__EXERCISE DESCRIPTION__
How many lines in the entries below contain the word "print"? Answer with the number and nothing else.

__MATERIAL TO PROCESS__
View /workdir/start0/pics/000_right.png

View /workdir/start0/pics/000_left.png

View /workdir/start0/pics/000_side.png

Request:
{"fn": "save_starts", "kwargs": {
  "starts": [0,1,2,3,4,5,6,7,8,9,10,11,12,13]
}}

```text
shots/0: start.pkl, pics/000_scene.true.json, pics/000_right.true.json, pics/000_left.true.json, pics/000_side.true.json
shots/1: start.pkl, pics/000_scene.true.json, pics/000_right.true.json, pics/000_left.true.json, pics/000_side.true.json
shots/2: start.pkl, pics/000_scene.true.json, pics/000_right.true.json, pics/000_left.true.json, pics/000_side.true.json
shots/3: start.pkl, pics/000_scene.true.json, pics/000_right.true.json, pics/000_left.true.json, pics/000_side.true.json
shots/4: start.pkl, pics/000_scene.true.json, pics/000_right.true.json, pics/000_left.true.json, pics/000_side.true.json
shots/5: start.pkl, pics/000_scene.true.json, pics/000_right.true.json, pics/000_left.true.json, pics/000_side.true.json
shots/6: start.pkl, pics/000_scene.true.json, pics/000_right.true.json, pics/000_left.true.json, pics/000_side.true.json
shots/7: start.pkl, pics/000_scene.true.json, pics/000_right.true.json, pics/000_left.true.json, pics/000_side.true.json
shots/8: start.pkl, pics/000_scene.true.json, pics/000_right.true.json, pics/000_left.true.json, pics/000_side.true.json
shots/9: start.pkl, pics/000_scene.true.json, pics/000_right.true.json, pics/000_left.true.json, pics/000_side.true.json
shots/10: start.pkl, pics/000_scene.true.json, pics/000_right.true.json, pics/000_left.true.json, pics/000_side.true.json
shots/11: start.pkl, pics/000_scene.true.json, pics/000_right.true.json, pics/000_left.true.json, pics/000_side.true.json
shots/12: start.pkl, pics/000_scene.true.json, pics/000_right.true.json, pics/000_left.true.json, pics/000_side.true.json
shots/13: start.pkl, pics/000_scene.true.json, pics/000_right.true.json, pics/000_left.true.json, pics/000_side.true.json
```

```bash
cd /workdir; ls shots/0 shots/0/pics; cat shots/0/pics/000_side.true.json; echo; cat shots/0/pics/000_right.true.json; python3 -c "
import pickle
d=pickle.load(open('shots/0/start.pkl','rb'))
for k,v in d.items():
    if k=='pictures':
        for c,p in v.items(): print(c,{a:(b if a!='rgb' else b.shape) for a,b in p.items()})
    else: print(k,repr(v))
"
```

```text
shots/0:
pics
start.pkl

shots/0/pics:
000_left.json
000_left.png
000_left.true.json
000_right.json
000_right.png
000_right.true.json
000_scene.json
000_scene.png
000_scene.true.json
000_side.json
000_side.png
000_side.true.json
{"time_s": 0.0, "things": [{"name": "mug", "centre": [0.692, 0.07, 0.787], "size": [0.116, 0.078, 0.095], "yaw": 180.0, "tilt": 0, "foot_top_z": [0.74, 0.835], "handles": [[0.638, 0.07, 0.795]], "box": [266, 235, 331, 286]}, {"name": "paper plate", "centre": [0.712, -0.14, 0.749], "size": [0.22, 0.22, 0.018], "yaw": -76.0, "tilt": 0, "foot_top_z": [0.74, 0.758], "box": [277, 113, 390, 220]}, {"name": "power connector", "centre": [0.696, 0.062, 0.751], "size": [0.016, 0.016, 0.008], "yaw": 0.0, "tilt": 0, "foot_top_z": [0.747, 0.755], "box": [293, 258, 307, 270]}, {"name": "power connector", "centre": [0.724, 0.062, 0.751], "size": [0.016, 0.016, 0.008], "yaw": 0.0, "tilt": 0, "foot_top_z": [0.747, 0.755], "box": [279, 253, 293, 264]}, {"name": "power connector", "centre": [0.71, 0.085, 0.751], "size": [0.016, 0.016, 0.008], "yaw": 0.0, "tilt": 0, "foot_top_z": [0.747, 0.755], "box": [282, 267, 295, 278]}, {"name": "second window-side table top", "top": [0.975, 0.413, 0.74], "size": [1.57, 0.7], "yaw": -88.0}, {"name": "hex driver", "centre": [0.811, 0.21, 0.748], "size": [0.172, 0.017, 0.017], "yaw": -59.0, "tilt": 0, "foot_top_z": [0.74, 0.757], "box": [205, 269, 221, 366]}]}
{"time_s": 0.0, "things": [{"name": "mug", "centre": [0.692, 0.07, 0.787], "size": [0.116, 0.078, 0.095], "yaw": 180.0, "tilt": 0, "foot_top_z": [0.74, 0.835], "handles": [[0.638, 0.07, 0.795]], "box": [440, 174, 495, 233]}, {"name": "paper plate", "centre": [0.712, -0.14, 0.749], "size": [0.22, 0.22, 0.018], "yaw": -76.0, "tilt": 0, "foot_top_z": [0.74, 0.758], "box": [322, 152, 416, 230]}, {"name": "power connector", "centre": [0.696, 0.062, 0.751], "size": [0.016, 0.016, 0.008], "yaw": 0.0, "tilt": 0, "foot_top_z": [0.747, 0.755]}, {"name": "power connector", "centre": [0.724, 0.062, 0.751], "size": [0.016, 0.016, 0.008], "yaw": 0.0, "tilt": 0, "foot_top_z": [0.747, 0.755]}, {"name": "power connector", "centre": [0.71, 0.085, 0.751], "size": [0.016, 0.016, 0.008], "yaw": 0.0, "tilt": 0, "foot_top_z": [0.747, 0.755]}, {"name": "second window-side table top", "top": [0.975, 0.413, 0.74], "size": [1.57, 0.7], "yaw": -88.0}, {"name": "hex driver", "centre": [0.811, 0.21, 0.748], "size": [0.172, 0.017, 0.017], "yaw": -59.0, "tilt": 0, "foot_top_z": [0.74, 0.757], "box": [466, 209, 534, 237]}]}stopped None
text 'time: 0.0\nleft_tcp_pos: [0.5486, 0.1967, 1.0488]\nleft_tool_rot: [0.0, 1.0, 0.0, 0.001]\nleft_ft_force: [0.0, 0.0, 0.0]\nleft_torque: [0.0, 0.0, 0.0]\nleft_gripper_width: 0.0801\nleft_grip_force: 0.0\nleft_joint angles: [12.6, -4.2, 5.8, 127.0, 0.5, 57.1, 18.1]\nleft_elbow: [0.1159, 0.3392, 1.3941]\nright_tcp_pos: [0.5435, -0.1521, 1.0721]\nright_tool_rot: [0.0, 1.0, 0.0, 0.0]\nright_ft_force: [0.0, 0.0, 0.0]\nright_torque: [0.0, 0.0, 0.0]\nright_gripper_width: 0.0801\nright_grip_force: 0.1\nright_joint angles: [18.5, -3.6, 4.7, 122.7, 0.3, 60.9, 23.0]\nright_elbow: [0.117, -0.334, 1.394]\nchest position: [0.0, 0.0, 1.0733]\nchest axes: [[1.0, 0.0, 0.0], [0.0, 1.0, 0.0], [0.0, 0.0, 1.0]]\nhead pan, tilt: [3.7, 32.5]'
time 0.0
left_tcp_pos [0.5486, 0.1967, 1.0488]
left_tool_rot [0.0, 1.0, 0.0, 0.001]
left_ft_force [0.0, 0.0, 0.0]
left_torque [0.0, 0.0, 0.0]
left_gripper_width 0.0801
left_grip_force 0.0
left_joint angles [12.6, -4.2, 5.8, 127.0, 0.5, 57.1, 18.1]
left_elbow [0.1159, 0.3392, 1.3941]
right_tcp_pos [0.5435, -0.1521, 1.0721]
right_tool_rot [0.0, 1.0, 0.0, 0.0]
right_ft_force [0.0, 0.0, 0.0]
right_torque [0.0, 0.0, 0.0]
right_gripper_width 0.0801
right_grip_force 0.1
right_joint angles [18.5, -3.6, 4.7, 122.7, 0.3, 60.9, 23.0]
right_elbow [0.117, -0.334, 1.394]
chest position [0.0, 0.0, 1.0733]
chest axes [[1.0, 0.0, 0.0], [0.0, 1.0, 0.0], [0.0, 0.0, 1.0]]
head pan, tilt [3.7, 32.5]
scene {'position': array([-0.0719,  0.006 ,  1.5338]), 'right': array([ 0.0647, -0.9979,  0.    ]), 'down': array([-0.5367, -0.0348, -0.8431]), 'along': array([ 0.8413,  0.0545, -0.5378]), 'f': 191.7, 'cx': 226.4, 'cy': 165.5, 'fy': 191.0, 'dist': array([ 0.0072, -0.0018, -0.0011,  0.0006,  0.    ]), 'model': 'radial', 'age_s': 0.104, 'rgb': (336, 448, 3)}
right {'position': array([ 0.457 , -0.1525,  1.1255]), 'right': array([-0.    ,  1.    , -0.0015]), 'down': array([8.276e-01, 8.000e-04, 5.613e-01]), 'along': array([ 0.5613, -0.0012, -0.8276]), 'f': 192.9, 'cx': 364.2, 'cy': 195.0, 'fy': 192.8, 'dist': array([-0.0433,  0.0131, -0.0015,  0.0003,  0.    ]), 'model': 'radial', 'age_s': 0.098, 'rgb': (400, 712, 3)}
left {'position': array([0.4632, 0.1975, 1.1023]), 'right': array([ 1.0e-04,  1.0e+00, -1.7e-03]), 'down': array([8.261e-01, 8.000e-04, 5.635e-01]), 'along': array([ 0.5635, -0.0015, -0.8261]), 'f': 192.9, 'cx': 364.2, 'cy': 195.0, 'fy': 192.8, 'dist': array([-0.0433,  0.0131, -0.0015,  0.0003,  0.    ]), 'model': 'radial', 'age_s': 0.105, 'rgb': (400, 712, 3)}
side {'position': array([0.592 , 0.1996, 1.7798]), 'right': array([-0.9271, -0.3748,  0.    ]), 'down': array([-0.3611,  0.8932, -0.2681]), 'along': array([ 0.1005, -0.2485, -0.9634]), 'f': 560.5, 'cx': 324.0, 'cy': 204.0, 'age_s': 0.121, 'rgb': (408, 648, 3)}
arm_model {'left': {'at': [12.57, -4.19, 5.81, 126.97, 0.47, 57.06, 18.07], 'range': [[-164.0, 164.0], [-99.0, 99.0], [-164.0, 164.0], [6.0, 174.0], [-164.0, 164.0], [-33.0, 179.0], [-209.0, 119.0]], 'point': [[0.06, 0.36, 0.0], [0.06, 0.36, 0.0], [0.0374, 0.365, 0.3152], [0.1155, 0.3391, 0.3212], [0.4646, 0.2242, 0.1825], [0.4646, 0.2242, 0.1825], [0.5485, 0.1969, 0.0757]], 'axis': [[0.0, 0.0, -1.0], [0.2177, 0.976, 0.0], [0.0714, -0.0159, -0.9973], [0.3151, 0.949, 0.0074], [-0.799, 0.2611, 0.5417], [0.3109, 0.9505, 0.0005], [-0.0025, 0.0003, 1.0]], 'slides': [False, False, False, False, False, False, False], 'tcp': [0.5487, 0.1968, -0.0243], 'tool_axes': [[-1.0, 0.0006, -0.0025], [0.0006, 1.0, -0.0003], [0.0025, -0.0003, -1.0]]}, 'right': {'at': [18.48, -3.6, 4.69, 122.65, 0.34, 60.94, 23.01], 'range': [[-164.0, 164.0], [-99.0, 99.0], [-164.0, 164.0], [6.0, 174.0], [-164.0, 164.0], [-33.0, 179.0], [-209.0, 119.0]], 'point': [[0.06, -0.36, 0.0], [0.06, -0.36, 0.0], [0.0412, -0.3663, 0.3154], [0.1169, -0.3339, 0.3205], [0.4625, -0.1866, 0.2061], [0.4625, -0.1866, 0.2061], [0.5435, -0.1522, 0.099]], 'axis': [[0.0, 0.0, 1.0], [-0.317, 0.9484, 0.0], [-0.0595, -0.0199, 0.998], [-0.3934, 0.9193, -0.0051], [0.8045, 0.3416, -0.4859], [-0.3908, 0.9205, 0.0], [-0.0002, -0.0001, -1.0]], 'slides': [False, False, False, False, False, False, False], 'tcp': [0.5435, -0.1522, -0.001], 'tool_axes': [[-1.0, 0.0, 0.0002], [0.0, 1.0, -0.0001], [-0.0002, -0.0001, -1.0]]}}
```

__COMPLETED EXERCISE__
2